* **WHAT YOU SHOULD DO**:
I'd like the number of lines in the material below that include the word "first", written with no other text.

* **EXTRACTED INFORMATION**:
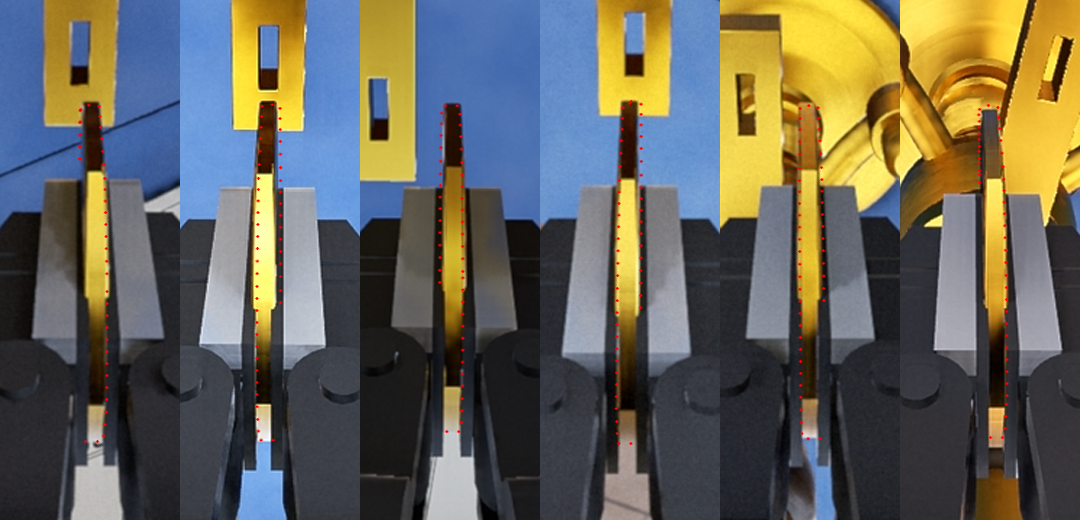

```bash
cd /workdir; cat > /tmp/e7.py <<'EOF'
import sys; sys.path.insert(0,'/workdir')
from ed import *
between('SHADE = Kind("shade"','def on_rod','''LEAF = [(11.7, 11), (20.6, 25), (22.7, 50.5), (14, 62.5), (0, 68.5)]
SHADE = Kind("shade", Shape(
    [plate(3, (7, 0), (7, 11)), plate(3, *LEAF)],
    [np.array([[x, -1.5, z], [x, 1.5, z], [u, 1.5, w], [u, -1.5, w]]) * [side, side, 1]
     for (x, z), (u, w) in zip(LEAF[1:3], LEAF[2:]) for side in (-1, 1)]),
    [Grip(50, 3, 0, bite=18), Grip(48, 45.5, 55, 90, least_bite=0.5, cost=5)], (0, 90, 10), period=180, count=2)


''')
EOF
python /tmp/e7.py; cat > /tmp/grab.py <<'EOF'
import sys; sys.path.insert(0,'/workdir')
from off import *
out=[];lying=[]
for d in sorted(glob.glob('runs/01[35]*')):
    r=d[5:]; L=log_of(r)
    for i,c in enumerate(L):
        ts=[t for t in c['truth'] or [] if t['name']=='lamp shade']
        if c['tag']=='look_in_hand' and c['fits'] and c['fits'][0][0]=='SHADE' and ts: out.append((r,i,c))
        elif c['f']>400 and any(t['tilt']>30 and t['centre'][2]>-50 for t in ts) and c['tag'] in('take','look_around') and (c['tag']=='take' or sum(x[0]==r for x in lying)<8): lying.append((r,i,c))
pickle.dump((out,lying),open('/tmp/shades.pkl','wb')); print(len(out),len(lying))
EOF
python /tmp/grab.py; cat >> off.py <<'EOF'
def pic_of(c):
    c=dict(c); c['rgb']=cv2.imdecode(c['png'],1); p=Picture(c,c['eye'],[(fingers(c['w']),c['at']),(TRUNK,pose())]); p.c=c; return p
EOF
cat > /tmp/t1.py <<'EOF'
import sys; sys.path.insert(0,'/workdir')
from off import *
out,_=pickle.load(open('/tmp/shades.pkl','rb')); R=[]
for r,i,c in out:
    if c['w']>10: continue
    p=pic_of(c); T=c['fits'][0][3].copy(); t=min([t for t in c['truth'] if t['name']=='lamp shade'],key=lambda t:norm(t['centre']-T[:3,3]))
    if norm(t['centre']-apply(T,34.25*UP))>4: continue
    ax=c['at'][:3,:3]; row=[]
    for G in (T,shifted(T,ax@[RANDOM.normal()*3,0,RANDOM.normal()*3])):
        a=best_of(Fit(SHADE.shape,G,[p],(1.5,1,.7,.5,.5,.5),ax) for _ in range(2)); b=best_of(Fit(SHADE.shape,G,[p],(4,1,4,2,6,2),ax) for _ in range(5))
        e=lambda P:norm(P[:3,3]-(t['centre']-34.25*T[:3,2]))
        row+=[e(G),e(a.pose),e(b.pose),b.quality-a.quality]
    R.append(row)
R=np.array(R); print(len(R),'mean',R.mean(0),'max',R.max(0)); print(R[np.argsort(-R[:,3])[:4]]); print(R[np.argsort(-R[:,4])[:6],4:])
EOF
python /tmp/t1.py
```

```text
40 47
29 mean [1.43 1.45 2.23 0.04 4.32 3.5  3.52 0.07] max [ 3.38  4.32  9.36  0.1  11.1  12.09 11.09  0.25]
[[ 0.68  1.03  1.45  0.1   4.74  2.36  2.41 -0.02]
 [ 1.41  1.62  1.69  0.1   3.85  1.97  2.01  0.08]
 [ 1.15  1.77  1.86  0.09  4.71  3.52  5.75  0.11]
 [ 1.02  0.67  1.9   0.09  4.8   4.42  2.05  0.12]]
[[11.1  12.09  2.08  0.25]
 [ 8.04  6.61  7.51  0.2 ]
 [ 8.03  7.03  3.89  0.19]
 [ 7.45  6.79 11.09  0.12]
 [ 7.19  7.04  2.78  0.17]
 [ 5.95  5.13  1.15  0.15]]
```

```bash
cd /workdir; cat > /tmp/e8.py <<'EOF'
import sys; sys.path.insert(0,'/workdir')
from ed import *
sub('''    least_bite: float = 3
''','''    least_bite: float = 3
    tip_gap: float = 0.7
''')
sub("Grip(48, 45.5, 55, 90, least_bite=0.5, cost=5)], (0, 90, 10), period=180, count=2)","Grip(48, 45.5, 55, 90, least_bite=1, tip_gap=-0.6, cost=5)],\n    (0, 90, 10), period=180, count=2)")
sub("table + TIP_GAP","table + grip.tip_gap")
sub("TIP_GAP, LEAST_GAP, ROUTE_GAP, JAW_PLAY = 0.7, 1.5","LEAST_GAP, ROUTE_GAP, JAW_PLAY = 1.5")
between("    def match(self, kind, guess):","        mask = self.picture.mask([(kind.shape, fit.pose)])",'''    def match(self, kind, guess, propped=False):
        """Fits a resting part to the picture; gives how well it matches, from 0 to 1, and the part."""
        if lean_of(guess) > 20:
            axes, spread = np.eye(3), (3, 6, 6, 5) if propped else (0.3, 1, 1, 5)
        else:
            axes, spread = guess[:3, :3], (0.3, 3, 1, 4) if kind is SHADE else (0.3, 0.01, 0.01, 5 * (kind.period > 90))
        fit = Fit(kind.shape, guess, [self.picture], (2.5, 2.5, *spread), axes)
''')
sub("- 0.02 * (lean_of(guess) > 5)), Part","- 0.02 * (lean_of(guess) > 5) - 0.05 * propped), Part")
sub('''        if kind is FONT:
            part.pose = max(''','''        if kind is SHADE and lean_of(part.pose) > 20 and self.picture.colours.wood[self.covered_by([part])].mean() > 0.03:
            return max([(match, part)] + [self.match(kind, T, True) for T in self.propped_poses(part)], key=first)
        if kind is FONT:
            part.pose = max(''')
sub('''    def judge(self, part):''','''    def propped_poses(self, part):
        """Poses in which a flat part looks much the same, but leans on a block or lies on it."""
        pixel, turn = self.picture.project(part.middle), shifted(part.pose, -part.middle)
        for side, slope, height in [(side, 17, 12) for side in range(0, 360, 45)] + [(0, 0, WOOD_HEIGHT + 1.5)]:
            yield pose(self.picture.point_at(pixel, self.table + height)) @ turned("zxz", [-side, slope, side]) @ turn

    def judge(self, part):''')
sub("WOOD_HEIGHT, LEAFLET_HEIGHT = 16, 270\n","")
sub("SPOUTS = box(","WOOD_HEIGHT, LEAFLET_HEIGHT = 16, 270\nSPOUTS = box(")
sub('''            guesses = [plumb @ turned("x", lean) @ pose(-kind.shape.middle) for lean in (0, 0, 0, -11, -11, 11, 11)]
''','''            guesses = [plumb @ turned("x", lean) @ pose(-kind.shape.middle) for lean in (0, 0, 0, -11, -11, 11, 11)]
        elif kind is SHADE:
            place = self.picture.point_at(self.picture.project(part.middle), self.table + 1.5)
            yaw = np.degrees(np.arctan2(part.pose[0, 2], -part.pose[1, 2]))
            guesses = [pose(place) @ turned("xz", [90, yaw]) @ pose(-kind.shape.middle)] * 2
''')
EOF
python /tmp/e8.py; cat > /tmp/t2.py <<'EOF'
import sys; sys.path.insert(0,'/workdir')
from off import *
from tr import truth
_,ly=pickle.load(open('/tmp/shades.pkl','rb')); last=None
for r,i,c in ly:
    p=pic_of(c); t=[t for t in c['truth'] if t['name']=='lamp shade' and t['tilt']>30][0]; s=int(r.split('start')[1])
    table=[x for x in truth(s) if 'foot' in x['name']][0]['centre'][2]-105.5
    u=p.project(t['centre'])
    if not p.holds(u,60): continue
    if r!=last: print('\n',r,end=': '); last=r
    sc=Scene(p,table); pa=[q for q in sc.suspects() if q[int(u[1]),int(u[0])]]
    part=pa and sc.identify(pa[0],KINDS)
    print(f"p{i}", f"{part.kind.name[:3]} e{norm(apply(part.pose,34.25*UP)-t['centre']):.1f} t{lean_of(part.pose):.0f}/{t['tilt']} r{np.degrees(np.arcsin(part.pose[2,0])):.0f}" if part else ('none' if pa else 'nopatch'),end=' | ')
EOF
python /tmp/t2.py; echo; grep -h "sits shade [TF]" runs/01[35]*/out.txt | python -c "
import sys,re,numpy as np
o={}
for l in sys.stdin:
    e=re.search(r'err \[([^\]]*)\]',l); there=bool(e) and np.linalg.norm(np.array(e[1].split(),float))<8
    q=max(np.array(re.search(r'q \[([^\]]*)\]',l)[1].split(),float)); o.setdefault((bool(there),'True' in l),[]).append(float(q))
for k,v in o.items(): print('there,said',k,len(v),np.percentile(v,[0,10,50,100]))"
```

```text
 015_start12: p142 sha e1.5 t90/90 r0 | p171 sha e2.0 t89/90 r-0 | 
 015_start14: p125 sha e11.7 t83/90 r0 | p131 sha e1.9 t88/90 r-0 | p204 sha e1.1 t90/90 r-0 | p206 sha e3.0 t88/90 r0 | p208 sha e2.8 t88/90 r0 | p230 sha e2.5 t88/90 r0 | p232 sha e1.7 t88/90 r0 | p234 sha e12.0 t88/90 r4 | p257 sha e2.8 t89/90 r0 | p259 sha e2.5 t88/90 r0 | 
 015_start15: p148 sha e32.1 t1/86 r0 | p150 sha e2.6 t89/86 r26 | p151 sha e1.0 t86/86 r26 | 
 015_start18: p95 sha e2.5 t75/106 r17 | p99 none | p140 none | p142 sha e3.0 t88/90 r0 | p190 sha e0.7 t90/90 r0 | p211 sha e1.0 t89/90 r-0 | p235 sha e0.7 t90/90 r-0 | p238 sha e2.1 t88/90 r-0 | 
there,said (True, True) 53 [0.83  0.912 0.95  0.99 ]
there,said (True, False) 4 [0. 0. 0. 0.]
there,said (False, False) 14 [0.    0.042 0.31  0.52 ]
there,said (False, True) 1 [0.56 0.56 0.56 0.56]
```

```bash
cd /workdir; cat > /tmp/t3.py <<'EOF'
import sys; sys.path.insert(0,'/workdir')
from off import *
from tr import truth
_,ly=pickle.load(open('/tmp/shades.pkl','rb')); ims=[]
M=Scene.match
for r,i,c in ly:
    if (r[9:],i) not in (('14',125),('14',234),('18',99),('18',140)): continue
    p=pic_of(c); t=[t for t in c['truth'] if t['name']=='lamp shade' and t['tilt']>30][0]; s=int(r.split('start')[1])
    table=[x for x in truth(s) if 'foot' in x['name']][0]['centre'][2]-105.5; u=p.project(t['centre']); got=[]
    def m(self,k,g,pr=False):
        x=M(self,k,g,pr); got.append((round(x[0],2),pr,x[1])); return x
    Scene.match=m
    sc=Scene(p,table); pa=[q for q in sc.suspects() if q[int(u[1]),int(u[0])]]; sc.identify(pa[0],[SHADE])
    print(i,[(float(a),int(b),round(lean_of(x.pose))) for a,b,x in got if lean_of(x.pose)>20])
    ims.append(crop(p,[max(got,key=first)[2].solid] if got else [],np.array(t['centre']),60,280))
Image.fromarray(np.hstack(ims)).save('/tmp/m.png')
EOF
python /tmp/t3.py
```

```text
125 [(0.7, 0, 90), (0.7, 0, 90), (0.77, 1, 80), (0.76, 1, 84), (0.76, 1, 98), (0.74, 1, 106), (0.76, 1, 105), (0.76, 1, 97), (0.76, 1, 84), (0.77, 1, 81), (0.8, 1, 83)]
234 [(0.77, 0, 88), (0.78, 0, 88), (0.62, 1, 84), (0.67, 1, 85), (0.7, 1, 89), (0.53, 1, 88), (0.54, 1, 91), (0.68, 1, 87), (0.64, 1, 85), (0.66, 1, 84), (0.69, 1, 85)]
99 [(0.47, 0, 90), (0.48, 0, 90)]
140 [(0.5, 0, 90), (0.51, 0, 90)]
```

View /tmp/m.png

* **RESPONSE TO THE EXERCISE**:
2